В эти годы поэзия становится для него искусной игрой, в которой он чувствовал себя мастером. Официозные «Оды» доставили ему то, что они могли дать: теперь у него появилась публика; книгоиздатель Лавока заплатил ему четыре тысячи франков за сборник «Разные стихи». Путешествия, беседы с Нодье, изучение поэтов XVI века вызвали у него интерес к немецким и шотландским балладам (так возникли баллады «Невеста литаврщика» и «Два лучника»), а с другой стороны, у него появилось стремление к чистой виртуозности. Он создавал фантастические баллады, или, как он называл их впоследствии, «романсы». Политический или религиозный смысл в том, чтó он писал тогда, значил для него довольно мало. Он уже был далек от мысли, которую высказал в 1824 году, утверждая, что вся поэзия должна быть монархической и христианской. Теперь его стихи только очаровательны.
Если ты в пути
Ночью – не шути
С судьбиной.
Зренье напряги,
Тропкой не беги
Пустынной.
Хмурый океан
Заволок в туман
Долины,
Чтоб светить не мог
Даже огонек
Единый…
Мрачен темный бор —
Вдруг настигнет вор
С дубиной?
Слышен хор дриад,
Что людей манят
В трясины;
Здесь нашел конец
Не один беглец
Невинный…
Духи под луной
Пляшут танец свой
Слова здесь поставлены лишь ради их музыкальности. То он развлекается («Охота бургграфа»), чередуя на восьми страницах восьмисложную строку стихотворения с односложной, которая звучит как эхо.

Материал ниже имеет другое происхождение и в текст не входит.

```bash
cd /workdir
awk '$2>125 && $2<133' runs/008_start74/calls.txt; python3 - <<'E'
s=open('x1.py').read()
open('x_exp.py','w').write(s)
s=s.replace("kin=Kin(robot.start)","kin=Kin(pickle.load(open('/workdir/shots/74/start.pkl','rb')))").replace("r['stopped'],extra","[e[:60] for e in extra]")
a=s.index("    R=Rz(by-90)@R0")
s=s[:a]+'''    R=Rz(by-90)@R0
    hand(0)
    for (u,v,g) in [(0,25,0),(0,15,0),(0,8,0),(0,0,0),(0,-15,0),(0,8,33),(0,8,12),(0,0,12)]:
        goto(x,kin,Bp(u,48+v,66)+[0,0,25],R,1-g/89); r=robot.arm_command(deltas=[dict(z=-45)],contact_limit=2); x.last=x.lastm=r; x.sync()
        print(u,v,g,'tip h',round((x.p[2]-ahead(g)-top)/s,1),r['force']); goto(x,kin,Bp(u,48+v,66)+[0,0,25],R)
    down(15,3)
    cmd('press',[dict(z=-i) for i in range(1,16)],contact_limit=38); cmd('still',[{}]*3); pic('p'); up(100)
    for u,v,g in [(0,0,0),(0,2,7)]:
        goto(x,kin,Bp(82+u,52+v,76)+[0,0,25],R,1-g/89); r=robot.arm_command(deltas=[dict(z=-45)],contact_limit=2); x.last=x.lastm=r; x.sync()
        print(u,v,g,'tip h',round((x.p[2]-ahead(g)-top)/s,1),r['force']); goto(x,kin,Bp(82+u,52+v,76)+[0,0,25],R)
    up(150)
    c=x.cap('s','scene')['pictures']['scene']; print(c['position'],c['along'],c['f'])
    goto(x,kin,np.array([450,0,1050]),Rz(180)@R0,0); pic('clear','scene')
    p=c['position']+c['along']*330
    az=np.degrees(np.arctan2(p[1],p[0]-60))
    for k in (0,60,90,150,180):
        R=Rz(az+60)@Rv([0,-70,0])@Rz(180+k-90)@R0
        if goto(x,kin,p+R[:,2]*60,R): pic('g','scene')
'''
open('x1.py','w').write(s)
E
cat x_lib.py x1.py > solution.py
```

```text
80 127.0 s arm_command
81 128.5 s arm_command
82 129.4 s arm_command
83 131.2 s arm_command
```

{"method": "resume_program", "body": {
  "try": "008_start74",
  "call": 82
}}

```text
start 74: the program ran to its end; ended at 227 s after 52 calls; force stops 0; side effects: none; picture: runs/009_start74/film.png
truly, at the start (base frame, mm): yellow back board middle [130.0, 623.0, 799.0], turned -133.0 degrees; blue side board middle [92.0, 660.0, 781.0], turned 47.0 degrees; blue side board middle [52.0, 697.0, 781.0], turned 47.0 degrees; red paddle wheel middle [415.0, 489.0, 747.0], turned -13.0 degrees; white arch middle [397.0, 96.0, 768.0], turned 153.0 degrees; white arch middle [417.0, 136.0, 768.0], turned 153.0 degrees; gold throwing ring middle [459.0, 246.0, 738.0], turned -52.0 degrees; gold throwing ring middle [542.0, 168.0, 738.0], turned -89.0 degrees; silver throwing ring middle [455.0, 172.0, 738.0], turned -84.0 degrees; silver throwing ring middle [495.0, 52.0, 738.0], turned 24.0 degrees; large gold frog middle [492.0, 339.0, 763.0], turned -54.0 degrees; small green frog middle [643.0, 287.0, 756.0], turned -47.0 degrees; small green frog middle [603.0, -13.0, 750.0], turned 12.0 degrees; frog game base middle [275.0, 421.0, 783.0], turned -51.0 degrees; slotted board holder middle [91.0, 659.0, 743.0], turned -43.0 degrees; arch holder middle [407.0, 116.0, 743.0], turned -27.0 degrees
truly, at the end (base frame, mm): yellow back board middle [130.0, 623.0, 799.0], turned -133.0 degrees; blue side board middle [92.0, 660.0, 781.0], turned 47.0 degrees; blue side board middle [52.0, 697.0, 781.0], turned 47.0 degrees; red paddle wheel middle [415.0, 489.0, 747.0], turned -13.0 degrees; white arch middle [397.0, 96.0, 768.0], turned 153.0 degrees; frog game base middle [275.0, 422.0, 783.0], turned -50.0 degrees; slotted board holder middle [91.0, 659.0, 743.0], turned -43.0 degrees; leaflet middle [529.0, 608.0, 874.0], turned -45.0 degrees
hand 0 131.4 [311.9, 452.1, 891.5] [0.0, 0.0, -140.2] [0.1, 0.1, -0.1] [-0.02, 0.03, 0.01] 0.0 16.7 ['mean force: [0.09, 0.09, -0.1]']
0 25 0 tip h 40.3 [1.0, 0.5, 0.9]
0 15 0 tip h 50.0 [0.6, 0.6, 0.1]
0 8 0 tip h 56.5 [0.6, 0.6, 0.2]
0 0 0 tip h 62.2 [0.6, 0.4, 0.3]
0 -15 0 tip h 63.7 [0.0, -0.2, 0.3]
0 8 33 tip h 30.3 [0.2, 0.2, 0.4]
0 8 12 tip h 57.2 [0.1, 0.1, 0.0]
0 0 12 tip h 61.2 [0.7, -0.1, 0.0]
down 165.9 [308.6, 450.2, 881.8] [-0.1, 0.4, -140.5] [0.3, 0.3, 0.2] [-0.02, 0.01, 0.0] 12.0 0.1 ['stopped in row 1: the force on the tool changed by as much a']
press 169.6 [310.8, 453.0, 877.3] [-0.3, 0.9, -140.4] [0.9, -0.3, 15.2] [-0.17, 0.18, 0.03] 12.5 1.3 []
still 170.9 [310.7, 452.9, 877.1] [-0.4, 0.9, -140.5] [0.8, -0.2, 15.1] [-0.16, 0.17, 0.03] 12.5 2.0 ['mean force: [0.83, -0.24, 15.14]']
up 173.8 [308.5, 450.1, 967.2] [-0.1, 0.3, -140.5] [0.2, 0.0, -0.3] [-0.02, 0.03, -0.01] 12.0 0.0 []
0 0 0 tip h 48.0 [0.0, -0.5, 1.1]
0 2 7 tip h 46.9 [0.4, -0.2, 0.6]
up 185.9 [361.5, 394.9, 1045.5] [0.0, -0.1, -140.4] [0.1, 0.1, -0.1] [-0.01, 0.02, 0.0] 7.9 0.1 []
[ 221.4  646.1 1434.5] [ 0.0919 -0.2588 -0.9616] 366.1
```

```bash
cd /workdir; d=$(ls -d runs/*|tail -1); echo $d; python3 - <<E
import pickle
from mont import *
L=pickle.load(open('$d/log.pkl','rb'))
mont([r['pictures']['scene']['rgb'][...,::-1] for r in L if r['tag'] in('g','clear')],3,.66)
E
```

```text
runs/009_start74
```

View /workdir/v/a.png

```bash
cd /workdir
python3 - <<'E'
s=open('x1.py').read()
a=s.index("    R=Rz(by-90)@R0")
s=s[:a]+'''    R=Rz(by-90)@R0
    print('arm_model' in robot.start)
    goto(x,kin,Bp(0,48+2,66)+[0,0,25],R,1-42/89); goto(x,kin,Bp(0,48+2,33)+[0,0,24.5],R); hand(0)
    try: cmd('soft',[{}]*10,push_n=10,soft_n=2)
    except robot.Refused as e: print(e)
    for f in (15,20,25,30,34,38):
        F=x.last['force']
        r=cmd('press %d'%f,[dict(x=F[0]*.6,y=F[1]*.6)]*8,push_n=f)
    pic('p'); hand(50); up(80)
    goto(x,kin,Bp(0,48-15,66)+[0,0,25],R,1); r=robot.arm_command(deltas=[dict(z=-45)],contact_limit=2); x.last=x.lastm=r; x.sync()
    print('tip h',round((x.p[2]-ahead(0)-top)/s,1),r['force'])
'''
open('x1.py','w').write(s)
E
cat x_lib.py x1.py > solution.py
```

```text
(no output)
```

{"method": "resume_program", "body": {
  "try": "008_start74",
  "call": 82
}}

Старый бургграф с сенешалем у гроба
Оба.
Готфрид святой, ты для нас господин
То он пишет длиннейшую балладу трехсложным стихом («Турнир короля Иоанна»). Да можно ли считать это только виртуозностью? Это скорее уж акробатика, гимнастические трюки, поражающие непринужденностью, почти что сверхчеловеческой легкостью исполнения.
Молодому поэту Виктору Пави он дал тогда такой совет: «Быть очень требовательным в отношении богатства рифмы, единственной прелести нашего стиха, а главное, чтобы мысль всегда укладывалась в четкие рамки строфы…» Это требование, добавил Гюго, – результат изучения (плохого или хорошего) самого духа нашей лирической поэзии. Тут он близок к другим крупным поэтам Франции, которые столетием позднее учили, что присутствие образного слова уже является элементом красоты, что наш язык, лишенный разнообразия в ударениях, требует точных ритмов и правильных рифм и, наконец, что поэзия – это прежде всего музыка.